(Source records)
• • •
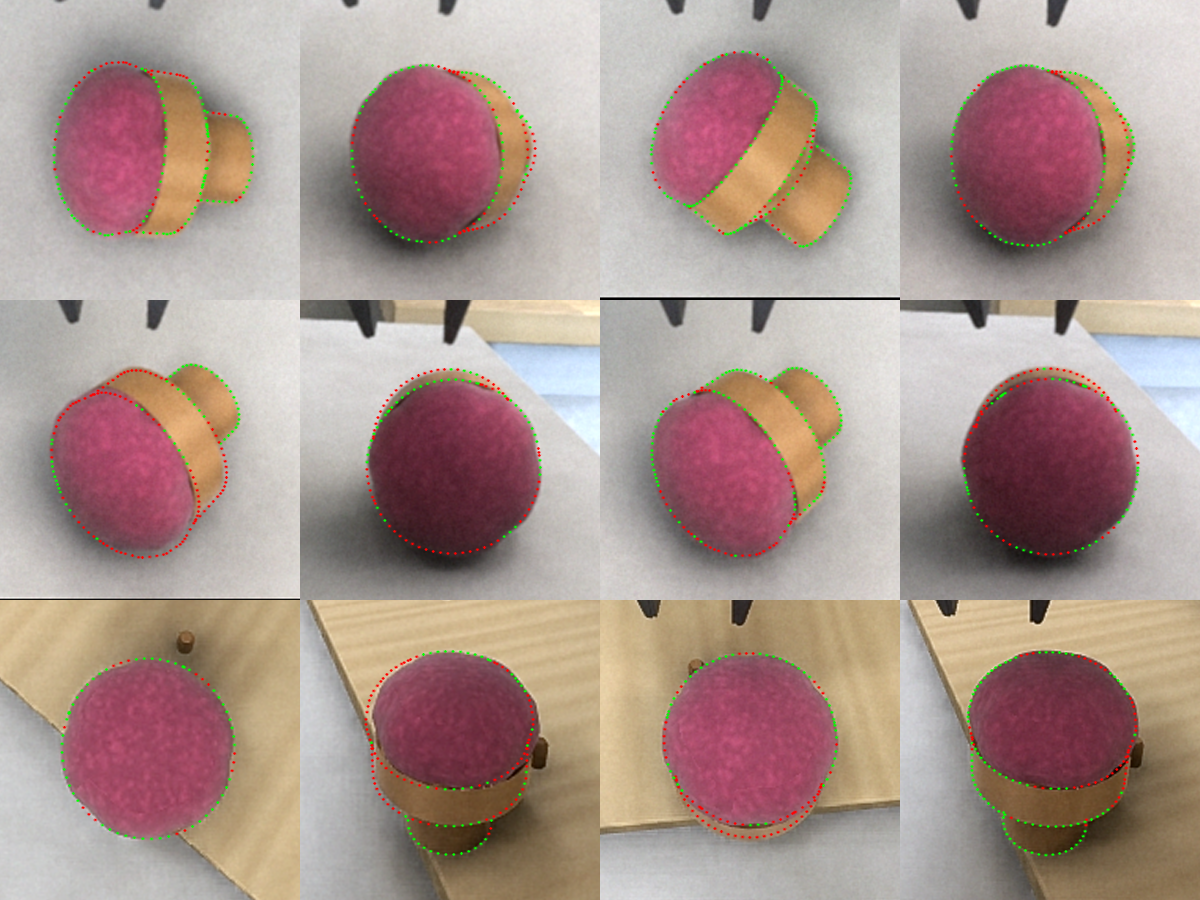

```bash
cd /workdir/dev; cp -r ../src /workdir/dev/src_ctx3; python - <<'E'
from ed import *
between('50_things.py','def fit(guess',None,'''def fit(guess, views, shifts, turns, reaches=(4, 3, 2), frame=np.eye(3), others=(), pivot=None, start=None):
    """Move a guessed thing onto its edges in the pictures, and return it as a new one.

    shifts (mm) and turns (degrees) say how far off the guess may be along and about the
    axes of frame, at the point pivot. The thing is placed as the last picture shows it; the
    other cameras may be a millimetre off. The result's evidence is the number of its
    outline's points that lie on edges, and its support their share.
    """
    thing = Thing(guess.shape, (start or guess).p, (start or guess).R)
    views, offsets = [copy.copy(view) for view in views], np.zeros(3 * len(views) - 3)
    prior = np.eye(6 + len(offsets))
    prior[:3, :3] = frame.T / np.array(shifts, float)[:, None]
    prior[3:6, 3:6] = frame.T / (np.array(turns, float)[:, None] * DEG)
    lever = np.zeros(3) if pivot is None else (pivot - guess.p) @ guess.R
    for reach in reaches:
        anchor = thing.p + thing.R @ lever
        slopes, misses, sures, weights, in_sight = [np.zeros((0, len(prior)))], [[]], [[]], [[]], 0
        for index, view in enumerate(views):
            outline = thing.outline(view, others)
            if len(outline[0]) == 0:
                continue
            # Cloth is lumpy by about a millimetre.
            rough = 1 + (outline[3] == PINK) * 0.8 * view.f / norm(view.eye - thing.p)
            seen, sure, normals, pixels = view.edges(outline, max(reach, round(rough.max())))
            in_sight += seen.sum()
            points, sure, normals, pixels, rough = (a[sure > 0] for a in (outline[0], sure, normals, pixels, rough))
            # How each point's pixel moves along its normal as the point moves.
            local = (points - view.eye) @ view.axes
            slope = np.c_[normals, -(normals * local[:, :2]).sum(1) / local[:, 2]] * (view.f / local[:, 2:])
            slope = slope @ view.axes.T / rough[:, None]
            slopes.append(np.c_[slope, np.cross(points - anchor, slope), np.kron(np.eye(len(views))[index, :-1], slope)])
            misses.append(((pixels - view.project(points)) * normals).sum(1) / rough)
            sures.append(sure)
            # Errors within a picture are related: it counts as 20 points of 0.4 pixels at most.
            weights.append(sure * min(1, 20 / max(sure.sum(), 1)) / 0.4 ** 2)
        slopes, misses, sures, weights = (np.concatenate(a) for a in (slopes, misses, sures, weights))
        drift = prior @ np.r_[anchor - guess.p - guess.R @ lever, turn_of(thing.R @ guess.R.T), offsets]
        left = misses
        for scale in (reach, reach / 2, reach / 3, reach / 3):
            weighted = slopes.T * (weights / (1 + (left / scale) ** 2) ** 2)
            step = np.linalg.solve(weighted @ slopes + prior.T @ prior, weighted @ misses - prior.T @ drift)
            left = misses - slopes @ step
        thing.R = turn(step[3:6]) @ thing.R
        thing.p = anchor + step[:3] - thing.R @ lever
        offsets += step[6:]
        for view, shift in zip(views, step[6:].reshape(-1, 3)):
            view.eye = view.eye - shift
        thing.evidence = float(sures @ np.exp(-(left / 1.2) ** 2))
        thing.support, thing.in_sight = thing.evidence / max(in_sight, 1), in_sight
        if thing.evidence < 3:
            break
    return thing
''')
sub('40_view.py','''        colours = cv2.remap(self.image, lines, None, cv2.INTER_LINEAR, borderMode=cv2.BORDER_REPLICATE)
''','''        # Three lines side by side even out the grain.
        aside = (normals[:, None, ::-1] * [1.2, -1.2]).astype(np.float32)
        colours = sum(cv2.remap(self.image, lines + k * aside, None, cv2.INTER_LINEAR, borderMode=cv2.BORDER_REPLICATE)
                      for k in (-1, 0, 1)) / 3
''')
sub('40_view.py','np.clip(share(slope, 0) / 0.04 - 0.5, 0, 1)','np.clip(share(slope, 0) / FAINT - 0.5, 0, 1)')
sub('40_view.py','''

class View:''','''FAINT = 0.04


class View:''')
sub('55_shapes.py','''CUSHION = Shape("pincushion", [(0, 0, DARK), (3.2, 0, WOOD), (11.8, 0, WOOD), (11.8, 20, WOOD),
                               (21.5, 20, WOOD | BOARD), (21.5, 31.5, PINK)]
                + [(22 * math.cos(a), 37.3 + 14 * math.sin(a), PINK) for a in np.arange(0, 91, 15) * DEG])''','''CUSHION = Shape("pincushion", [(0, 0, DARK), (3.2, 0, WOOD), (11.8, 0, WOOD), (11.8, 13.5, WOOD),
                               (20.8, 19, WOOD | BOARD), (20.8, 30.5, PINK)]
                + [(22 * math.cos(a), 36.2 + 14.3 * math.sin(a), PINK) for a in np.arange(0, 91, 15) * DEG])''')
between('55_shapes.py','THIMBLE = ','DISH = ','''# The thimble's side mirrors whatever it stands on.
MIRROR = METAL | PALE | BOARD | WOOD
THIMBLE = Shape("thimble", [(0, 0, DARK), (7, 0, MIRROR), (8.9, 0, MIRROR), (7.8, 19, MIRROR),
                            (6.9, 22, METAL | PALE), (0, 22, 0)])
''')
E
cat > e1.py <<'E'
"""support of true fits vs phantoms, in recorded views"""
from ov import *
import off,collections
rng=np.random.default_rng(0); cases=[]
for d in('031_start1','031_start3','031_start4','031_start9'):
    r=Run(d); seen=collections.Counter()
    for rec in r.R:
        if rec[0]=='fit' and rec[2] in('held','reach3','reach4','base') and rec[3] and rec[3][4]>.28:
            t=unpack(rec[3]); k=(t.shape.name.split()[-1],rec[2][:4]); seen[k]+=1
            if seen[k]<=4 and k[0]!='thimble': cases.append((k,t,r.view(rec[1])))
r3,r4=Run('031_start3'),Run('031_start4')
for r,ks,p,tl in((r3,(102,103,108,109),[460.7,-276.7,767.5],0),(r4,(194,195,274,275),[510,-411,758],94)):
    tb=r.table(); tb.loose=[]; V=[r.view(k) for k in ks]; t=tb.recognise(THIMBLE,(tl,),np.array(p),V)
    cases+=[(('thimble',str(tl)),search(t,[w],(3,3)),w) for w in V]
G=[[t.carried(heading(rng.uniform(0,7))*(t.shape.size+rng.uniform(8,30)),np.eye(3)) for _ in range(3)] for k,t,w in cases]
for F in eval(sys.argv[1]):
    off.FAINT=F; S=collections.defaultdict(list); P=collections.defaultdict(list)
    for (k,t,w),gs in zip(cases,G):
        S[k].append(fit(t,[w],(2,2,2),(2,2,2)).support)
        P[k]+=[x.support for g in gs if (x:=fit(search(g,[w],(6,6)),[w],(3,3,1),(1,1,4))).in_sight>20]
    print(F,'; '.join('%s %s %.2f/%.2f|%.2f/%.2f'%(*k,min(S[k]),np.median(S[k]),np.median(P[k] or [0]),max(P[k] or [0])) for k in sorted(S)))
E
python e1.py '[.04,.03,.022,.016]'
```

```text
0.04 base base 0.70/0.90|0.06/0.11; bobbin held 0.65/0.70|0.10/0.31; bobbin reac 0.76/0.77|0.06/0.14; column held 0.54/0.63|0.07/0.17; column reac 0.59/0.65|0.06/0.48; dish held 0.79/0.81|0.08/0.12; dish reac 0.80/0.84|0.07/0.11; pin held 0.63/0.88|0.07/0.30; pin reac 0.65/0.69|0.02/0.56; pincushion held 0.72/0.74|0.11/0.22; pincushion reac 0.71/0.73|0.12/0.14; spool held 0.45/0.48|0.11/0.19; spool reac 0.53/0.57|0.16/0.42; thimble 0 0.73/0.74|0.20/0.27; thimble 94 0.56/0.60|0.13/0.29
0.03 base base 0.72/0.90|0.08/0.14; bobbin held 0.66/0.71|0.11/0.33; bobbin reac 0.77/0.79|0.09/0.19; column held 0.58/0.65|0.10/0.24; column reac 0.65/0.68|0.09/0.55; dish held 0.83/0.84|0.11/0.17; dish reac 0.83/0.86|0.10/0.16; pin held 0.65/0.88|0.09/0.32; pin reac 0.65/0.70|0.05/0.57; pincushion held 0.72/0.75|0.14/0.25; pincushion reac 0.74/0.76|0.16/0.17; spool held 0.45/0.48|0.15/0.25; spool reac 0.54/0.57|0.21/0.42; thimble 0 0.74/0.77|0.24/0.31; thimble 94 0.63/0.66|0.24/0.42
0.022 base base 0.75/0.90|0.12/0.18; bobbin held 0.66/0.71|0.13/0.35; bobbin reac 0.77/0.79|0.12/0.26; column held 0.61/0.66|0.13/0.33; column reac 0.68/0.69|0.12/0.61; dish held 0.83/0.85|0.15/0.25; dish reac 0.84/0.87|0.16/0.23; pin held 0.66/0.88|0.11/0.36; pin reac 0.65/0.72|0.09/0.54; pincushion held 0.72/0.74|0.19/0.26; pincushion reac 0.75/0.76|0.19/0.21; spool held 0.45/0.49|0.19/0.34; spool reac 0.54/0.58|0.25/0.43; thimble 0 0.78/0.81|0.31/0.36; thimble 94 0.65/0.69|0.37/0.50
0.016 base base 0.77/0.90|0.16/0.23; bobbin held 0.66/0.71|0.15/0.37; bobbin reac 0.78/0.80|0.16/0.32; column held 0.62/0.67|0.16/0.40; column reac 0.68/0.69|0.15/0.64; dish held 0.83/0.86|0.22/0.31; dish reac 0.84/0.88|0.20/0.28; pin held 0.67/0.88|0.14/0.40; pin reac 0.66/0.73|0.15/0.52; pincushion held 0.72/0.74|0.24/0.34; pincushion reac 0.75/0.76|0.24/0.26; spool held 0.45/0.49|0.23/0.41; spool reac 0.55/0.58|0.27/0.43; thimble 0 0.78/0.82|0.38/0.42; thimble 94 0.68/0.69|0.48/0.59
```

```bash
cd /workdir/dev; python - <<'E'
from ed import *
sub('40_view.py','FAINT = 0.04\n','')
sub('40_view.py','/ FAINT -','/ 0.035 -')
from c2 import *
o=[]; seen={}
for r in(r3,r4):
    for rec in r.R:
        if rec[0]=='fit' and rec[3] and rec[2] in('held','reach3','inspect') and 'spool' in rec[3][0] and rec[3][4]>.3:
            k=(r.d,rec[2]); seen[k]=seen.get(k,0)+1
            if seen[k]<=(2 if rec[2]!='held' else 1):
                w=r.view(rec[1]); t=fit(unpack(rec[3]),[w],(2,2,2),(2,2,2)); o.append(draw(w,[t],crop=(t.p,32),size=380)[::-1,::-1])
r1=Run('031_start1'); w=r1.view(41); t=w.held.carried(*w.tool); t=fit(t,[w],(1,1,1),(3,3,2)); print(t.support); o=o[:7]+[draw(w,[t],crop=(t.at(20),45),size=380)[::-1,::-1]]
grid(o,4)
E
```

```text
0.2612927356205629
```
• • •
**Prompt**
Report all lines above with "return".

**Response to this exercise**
    """Move a guessed thing onto its edges in the pictures, and return it as a new one.
    return thing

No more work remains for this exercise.